I think that is pretty succinctly put.
posted by: Emma on July 18, 2010 12:21pm
If animal testing isn’t torture or abuse, why can’t they just take the money they’d use to care for the animals and use it to pay human volunteers?
posted by: David Bienus on July 18, 2010 11:06pm
Ian Smith:
Then may I suggest you read the Public Health Policy on the Humane Care and Use of Laboratory Animals which is published by the NIH and offers further regulations for lab animals not covered by the AWA. The AWA is one regulation, but not the only one. There are others. The PHS policy covers all vertebrates used in research. As just a bit of trivia, the AWA does not exclude all rodents, just mice of the genus Mus and rats of the genus Rattus.
You may also want to pick up the Guide to the Care and Use of Laboratory Animals. There is also the Guide for the Care and Use of Agricultural Animals. Biomedical research is in fact the second most heavily regulated industry in the US, the first being the airline industry.

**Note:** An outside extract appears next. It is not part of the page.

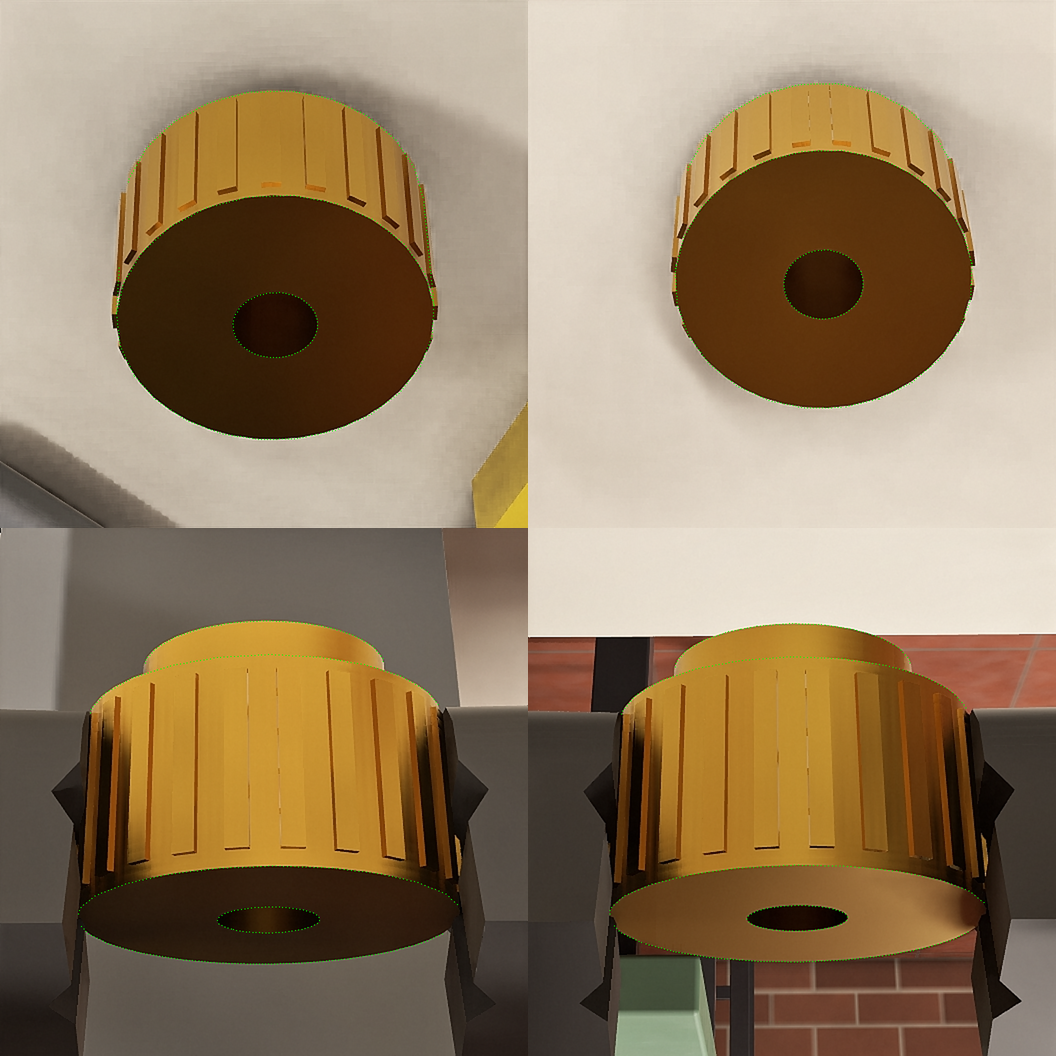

posted by: Dave Bienus on July 18, 2010 11:21pm
Maria:
The chemicals used for anesthesia, to my knowledge, do not interfere with the research. For instance, if an osmotic pump is implanted into a mouse, the mouse is anesthetized, the pump is surgically inserted using the same aseptic techniques a human surgeon would use, and then the incision is sutured (using the same methods you would see in an emergency room). The animal is then monitored until it wakes up and is often given some form of analgesic or antibiotics post surgery. Oddly enough, surgical glue which was fist used in veterinary practice is now being used in human operations. When I had arthroscopic knee surgery this year that’s what they used to close my incisions.
I’m not sure of the exact wording and perhaps Allyson could help me with this, but any research that causes more than momentary pain (which is defined as if it would hurt a human it would hurt an animal) some form of pain relief must be provided unless the investigator can provide reasons why it shouldn’t. The only exception that I’ve heard of is when the research involves the responses to pain.
One of the main reasons that research facilities are reluctant to let in visitors is because we just never know who might be an animal rights activist out to advance their agenda. It’s too bad because many of us would love to show people what we do. We’re proud of our work and I think if people could get first hand experience of what an animal facility looks like they’d see that there is a lot of propaganda put out by these animal rights groups that’s just plain false.
posted by: Dave Bienus on July 18, 2010 11:39pm
Emma: I think you’re somewhat misinformed about the process. The FDA won’t approve a drug for clinical trials (in humans) until it’s been tested in animals. It’s not an either/or situation.
posted by: Ian Smith on July 19, 2010 10:21am
@Dave Bienus
There is a significant difference between federal law such as the Animal Welfare Act and the additional guidelines which you mention.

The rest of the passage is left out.